Saya akan coba beri bayangan betapa berbahayanya acara studio gigs ini berkaitan dengan penyebaran virus corona. Bayangkan saja, studio dengan ukuran sekitar 4 x 6 meter persegi, yang sudah diisi oleh tiga ampli, dua speaker, satu set drum, dua gitar, dan satu bass. Lalu diisi lagi oleh orang sekitar sepuluh sampai lima belas orang, termasuk personel band yang main. Itu pun hanya ditolong dengan satu buah AC yang lebih tepat disebut pajangan, karena nyaris tidak ada fungsinya. Oh iya, studio yang kami sewa juga tidak jauh dari Kantor Polres, 50 meter, lah. Jadi bahayanya dobel.

Belum lagi sebagian besar band yang main adalah band hardcore. Paling hanya tiga band yang non-hardcore. Ada band saya yang lebih ke mathrock atau alternatif, satu band grunge, dan satu band emo.
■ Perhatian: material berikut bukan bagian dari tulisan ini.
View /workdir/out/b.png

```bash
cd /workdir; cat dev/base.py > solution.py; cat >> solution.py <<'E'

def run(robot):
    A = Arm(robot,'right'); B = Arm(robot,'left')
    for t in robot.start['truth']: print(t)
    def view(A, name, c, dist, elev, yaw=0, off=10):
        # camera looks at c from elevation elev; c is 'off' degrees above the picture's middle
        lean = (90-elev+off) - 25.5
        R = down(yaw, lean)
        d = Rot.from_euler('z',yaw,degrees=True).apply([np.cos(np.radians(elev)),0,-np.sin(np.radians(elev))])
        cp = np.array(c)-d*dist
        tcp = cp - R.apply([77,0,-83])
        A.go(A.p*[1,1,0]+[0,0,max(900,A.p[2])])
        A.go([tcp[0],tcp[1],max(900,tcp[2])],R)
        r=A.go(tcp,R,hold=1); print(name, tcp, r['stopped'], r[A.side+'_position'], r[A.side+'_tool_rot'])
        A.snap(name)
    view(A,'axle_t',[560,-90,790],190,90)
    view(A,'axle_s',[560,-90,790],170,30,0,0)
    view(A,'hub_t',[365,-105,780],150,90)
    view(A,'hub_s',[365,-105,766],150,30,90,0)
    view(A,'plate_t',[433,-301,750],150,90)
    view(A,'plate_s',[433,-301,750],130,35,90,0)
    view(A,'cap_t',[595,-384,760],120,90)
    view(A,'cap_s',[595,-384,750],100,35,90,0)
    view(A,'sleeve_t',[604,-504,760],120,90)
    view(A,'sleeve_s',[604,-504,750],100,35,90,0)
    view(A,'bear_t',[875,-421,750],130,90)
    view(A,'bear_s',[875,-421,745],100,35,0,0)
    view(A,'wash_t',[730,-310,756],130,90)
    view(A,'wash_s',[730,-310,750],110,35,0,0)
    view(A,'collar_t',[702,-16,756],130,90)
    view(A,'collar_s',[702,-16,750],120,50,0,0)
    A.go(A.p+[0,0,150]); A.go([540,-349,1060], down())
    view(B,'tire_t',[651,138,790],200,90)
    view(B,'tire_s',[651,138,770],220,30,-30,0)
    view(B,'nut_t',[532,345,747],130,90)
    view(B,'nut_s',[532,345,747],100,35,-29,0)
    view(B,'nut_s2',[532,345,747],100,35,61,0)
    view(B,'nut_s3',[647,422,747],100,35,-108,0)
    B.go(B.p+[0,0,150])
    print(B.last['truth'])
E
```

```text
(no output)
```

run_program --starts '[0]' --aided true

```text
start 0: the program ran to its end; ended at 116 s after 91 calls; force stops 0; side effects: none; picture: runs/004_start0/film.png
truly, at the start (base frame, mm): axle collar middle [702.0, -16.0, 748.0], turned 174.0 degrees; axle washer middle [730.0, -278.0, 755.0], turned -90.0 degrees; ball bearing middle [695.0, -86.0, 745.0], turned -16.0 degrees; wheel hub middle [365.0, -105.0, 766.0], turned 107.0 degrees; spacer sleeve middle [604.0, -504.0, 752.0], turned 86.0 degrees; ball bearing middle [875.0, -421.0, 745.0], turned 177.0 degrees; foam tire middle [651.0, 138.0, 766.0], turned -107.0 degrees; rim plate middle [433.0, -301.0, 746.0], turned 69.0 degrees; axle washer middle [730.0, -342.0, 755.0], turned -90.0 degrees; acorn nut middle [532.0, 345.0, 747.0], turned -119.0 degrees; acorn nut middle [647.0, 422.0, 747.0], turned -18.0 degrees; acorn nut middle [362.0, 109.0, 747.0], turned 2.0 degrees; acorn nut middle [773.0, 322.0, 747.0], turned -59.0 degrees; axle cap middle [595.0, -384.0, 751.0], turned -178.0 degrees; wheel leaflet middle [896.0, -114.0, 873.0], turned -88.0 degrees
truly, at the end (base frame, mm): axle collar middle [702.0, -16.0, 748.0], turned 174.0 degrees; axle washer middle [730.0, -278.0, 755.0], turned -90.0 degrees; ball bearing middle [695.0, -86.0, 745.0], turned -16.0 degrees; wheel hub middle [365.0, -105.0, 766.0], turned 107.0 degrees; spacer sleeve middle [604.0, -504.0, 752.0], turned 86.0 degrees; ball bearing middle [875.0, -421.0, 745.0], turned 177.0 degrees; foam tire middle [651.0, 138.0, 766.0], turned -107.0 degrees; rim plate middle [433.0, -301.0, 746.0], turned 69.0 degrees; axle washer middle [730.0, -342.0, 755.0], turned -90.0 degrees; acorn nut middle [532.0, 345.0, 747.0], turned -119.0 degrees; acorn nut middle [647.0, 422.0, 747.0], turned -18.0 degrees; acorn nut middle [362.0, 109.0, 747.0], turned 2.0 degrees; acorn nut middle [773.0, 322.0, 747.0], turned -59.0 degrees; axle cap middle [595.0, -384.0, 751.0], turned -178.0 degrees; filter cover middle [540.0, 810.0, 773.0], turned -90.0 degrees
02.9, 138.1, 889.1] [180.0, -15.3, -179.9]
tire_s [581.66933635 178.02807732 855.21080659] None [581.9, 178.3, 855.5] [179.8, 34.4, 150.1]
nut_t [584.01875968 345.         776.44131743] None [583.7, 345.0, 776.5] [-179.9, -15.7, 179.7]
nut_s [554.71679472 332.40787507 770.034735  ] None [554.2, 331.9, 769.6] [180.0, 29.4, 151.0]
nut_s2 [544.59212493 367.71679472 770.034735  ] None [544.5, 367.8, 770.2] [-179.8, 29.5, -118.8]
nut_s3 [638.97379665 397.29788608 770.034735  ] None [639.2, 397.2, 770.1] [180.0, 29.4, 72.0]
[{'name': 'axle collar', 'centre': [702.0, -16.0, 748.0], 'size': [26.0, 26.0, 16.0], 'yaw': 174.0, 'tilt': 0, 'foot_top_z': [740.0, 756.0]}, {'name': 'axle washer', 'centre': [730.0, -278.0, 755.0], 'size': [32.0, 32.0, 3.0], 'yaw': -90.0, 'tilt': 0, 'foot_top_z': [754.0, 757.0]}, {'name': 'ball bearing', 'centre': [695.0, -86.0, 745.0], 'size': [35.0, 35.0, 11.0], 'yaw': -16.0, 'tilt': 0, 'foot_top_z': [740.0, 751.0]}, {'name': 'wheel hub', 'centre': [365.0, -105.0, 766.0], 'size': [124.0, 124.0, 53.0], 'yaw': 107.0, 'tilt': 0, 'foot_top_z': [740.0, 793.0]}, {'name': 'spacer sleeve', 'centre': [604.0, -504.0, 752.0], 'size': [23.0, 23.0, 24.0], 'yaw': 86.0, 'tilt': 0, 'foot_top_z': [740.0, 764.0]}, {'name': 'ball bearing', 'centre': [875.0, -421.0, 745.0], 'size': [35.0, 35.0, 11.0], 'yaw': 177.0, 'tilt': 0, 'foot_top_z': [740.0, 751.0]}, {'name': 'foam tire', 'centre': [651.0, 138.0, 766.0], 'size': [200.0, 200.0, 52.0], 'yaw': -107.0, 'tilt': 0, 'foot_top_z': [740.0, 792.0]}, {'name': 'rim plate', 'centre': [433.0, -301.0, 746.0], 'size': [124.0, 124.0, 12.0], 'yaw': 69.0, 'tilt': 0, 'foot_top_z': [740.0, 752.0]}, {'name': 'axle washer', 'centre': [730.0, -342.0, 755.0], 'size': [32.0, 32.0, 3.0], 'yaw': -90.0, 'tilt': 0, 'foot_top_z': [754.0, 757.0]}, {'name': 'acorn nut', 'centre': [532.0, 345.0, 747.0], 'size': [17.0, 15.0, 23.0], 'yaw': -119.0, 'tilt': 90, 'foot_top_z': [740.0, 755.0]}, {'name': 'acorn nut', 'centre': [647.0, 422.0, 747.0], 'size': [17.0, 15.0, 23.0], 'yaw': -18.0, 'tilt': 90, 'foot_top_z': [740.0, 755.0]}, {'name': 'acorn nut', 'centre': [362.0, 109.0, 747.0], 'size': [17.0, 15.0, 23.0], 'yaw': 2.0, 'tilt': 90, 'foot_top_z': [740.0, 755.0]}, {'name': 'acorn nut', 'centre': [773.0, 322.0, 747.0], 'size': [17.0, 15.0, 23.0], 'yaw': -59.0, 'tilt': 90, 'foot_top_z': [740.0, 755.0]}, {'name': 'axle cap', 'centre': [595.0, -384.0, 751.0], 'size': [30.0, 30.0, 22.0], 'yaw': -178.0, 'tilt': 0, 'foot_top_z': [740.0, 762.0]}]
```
Bayangkan saja, dengan venue sesempit itu, ada band hardcore yang main di dalam. Sudah pasti chaos, kena sikut, moshing, crowd-surfing, pokoknya kaca lah. Keringat, bau badan, kontak fisik,, jadi satu, lah. Tapi kita senang-senang, dan beruntungnya tidak ada barang-barang yang rusak dari studio yang kita sewa. Kita juga tidak digrebek polisi, walaupun dekat Kantor Polres. Aman.

Selesai acara itu, petaka satu per satu datang. Sekitar satu minggu setelah acara, beberapa teman mulai jatuh sakit satu per satu, dan sebagian besar mengeluh demam. Kami semua yang hadir, jelas takut kalau sampai ada yang positef covid setelah acara. Benar saja, salah satu teman saya dinyatakan positif covid, dan kami parno bukan main. Saya pribadi mendengar kabar itu segera melakukan tes, dan beruntungnya saya negatif. Pun saya sebelumnya tidak mengeluh sakit seperti teman-teman, paling hanya encok saja.  Walhasil kami isolasi dulu di rumah beberapa hari, sampai cukup sehat untuk beraktifitas.

Apakah kami kapok? Tentu saja, apalagi ada teman yang sampai positif covid selepas acara itu. Beruntung dia sekarang sudah sembuh, dan sudah haha hihi bersama kami lagi. Hanya karena ego dan hasrat kami akan acara musik, kami sampai rela membahayakan kesehatan pribadi dan teman-teman. Apa yang kami lakukan tentu tidak untuk ditiru, dan jangan sampai terulang lagi. Kami mengakui bikin gigs musik saat pandemi jelas hal yang keliru. Nekat boleh, tapi jangan sampai goblok seperti kami.